Komisioner Komnas HAM RI, Beka Ulung Hapsara saat membawakan materi tentang “Potret dan Mekanisme Pengaduan Dugaan Pelanggaran HAM di Indonesia” di Unimor, Kamis (19/5/2022). |
TTU, CAKRAWALANTT.COM - Fakultas Ilmu Sosial dan Ilmu Politik
Universitas Timor (Fisipol Unimor) menggelar Kuliah Umum dalam kerja sama dengan Komisi Nasional Hak Asasi Manusia Republik Indonesia (Komnas
HAM RI) di bawah tema “Sinergi
dengan Stakeholders dalam Rangka Peningkatan dan Percepatan Layanan Pengaduan
HAM”, Kamis (19/5/2022). Kegiatan Kuliah Umum yang dibuka
secara langsung oleh Dekan Fisipol Unimor, Dr. Elpius
Kalembang, S.Sos.,M.Si tersebut
berlangsung di Aula Lantai 3 Fakultas Ilmu
Pertanian (Faperta) Unimor serta
diikuti oleh Civitas Academica Unimor, Penggiat
dan Lembaga HAM, jurnalis, serta masyarakat umum yang berada di Kabupaten Timor Tengah Utara (TTU).
Dalam sambutannya, Dr. Elpius
mengatakan bahwa penghormatan, perlindungan, dan pemenuhan HAM merupakan bukti
keberpihakan manusia kepada manusia yang paling mendasar. Oleh karena itu, tegasnya, Lembaga Pendidikan Tinggi
perlu mengambil bagian secara intens untuk mendukung upaya penghormatan,
perlindungan, dan pemenuhan HAM melalui Tri Dharma Pendidikan Tinggi.

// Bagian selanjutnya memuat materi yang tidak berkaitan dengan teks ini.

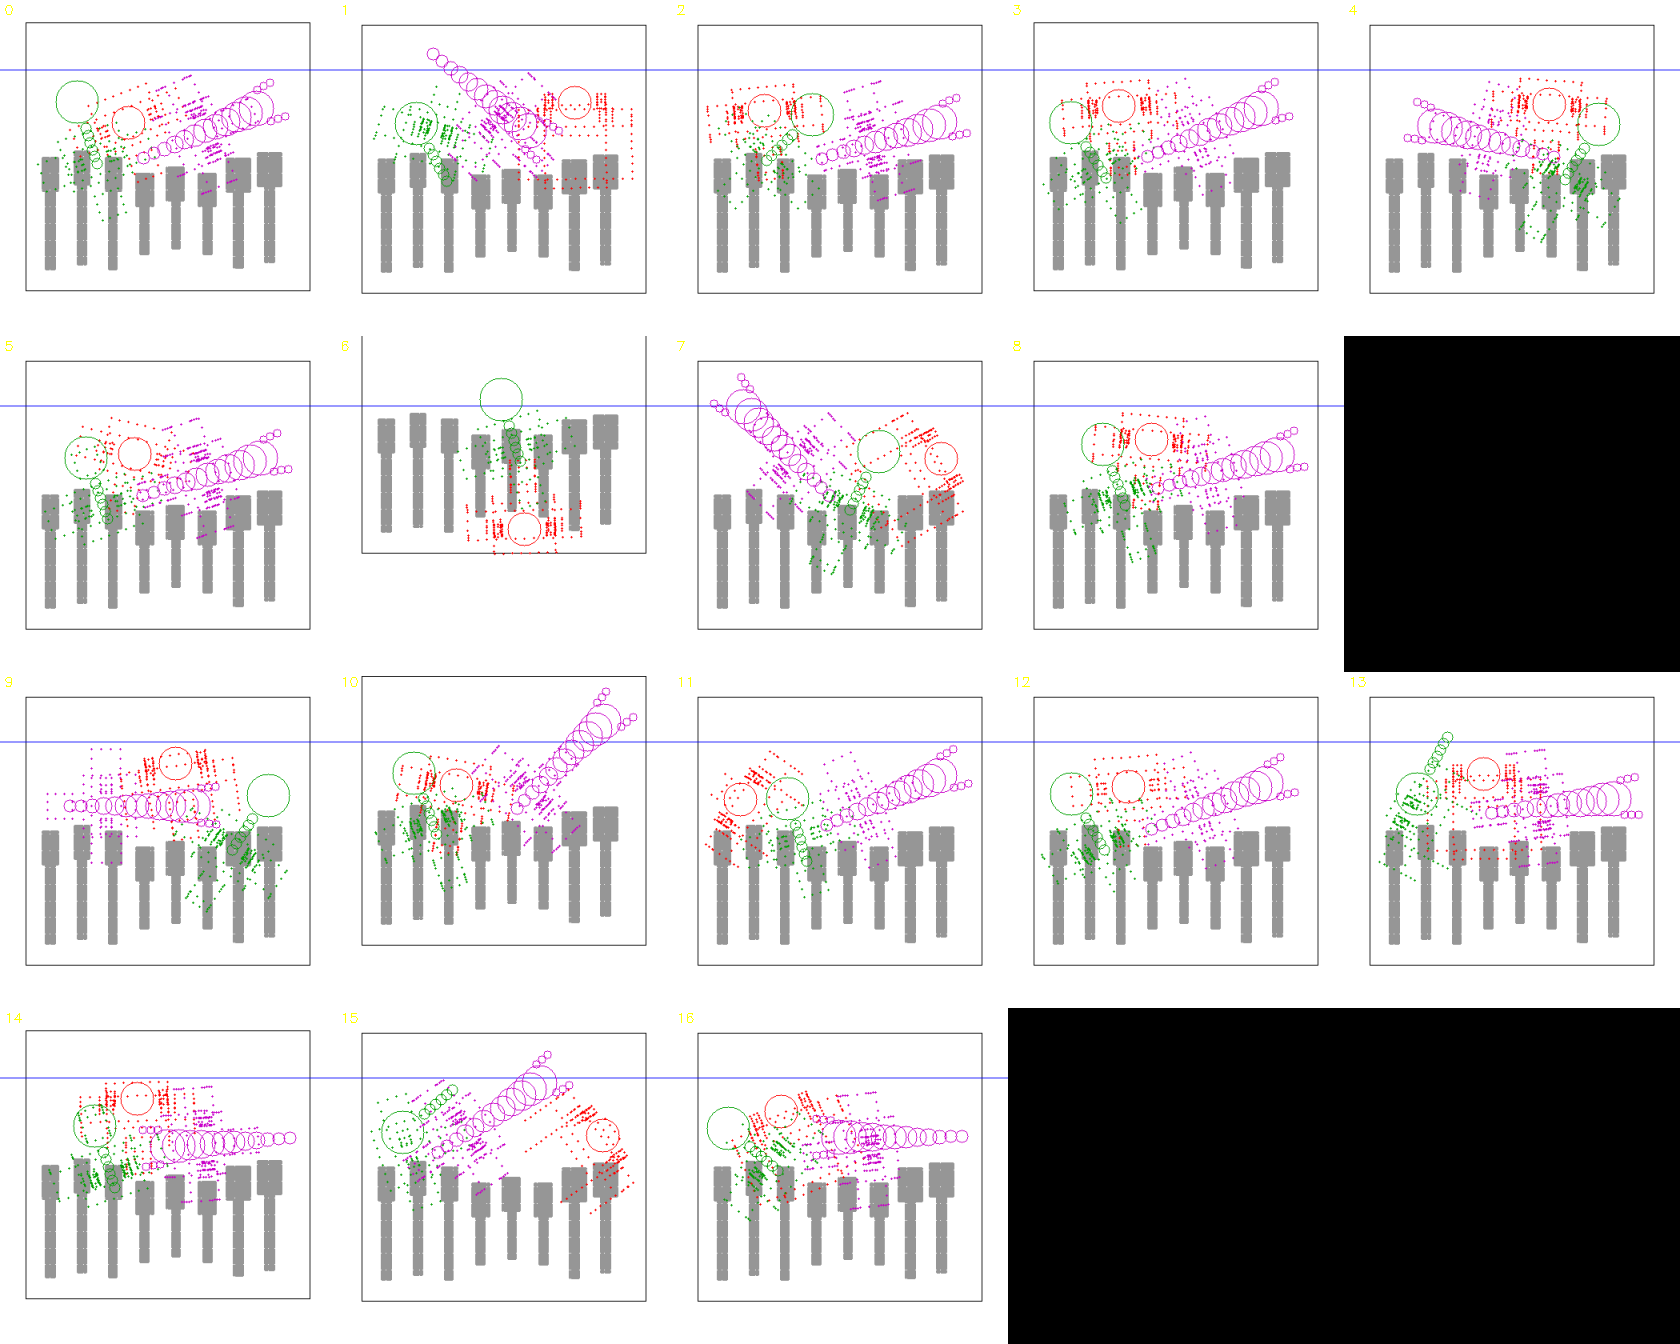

“Kegiatan hari ini menjadi bukti,
komitmen, dan gerak awal Fisipol Unimor untuk mengintegrasikan HAM dalam Tri
Dharma Pendidikan Tinggi melalui kerja sama dengan Komnas HAM RI. Secara konkrit,
Fisipol akan memasukkan kajian HAM dalam kegiatan pendidikan dan pengajaran,
mendorong dosen dan mahasiswa untuk secara aktif melakukan penelitian tentang
isu HAM, serta melakukan sosialisasi dan pendampingan masyarakat untuk
menyebarkan informasi tentang HAM dan mekanisme pengaduan pelanggaran HAM.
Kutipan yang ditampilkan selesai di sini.